Thursday’s annual abstinence event called the Great American Smokeout will focus intense attention on all the dangers of smoking, including second-hand smoke that’s also verified as a cancer-causing killer.
The first smokeout event 35 years ago grew into an American Cancer Society trademarked event, and it immediately attracted widespread interest because it was factually confrontational. The publicity with the observance laid on the line the almost endless medical liabilities created by smoking, and it spurred the smoke-free movement in communities, businesses and institutions, thousands now smoke free in all public places and many workplaces. Many Northeast Mississippi communities and workplaces have become smoke free, especially in interior spaces.
The concept is simple: Don’t smoke for one day, and let that become the first day of a smoke-free life.

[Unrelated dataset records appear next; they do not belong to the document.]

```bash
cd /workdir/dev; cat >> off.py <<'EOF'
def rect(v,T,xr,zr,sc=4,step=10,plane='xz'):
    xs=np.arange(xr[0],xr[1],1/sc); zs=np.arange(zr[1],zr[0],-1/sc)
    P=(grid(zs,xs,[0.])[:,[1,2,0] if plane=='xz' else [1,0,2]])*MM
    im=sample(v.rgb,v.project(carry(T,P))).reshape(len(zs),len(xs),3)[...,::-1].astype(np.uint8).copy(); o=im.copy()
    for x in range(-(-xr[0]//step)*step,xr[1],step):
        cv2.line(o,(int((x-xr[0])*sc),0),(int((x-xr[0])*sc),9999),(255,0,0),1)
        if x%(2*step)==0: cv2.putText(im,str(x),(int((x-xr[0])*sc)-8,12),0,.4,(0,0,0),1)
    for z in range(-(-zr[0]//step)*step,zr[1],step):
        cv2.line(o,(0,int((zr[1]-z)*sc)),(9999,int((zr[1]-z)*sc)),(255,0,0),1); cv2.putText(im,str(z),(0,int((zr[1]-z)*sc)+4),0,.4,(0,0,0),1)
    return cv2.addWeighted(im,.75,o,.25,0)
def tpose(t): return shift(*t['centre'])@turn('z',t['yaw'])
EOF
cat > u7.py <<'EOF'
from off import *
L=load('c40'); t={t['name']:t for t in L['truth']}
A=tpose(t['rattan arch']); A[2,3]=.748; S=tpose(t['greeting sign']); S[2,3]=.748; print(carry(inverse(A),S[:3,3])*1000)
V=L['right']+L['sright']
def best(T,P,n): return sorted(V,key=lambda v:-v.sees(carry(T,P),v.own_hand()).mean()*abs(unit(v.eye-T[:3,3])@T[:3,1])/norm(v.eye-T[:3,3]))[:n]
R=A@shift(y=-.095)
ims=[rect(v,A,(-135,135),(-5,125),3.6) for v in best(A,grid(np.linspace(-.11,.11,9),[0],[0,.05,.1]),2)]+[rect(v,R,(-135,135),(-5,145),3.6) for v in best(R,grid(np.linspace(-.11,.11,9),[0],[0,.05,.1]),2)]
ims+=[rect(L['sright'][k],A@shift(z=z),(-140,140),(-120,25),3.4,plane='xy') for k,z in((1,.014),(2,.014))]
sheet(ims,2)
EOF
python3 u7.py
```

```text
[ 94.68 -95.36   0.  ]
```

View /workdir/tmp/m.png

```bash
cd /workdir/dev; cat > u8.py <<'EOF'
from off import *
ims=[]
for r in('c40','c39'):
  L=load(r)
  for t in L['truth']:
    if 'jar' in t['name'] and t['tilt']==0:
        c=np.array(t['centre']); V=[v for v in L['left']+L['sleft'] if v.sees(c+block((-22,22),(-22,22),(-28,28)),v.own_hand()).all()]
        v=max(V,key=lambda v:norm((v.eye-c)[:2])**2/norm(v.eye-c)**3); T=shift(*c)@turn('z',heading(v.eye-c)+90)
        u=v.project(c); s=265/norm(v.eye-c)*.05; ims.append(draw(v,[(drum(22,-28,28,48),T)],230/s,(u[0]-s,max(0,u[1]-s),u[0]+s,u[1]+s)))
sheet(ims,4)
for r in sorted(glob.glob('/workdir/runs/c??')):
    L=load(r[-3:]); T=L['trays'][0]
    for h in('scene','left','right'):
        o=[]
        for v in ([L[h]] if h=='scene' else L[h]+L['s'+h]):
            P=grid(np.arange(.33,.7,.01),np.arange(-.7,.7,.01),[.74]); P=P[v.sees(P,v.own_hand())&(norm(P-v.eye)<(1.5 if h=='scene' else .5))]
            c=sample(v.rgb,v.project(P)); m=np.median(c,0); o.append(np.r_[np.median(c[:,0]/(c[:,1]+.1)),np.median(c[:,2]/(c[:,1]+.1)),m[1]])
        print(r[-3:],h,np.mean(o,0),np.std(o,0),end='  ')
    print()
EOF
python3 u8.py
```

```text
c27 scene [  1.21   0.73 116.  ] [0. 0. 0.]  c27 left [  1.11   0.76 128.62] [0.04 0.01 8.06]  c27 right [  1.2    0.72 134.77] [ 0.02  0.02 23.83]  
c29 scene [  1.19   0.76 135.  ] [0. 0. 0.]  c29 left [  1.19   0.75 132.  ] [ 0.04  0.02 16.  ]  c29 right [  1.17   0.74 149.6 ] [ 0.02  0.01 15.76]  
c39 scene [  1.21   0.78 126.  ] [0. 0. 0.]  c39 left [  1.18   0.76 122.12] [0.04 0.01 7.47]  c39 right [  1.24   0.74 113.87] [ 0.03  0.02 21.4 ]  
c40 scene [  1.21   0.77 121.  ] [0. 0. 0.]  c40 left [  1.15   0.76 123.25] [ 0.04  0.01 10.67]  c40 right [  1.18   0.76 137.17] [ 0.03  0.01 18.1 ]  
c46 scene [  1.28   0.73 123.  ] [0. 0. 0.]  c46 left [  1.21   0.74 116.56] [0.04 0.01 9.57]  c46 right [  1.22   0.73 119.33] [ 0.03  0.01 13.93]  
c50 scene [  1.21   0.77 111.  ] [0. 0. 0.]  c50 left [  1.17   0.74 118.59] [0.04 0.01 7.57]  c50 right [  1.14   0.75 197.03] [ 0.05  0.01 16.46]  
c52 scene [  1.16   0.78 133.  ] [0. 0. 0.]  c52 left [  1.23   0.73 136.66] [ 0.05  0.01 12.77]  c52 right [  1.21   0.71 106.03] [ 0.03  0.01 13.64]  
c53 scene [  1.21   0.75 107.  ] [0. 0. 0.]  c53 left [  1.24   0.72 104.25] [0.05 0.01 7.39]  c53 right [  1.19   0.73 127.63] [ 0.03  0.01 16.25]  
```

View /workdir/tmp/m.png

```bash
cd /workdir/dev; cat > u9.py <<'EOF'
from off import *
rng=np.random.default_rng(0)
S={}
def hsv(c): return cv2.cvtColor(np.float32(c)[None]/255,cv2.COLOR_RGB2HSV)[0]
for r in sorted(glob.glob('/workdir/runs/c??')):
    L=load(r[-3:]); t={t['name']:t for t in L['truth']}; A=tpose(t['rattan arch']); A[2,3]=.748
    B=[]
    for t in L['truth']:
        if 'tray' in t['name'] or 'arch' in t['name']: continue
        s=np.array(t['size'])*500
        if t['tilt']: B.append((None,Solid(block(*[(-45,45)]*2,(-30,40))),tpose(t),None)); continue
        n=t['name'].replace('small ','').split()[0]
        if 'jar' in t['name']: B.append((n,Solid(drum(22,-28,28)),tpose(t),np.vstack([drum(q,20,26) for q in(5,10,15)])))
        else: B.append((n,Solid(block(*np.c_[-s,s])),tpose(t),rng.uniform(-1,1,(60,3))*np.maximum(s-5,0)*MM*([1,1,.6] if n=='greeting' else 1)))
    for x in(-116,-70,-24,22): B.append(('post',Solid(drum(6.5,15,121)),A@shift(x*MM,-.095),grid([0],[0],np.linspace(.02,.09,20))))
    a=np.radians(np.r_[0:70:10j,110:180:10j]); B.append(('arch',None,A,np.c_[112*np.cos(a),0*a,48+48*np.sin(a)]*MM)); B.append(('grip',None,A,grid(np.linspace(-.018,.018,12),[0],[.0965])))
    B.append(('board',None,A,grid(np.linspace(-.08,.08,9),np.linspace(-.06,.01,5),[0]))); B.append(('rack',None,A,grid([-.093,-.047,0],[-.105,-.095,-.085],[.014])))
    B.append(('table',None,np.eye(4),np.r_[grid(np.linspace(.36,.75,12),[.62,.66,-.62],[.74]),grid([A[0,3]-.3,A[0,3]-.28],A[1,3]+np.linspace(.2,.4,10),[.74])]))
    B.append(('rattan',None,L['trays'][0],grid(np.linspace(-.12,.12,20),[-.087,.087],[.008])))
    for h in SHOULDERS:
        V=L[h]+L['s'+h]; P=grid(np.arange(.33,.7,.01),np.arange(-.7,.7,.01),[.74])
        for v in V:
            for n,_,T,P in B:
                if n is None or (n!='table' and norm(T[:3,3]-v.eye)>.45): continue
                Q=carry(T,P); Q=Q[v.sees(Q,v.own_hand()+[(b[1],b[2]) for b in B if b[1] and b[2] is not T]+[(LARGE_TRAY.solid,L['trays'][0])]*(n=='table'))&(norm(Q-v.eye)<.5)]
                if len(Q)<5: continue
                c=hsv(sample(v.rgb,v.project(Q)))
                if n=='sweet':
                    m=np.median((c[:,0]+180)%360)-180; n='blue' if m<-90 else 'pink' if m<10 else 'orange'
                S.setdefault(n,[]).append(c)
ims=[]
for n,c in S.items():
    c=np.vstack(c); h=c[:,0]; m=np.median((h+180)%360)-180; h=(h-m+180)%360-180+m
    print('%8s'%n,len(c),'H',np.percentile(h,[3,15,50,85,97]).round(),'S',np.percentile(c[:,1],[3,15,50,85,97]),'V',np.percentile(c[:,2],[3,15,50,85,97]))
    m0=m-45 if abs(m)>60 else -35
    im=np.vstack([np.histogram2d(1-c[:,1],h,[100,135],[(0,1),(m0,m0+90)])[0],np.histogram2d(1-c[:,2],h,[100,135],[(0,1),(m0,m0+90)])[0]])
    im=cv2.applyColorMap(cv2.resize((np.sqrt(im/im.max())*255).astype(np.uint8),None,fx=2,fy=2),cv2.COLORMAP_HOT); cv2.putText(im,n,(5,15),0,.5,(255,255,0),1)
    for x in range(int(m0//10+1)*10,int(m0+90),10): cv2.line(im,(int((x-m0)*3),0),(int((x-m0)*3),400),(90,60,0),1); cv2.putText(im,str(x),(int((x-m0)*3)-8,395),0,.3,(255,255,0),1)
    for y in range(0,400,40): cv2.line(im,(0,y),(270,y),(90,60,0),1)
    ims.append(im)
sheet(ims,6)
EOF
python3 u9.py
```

The medical reasons are compelling:
* Smokers who quit can expect to live as many as 10 years longer than those who continue to smoke. Lung cancer is the leading cause of cancer death for both men and women.
* Smoke from cigarettes, cigars and pipes contains 4,000 different chemicals, including many that cause cancer, heart disease and other illnesses.
* Second-hand smoke is a death cloud. It can cause the same cancers and other diseases as directly inhaled tobacco smoke. More than 500 Mississippians are projected to die this year from illnesses caused by second-hand smoke.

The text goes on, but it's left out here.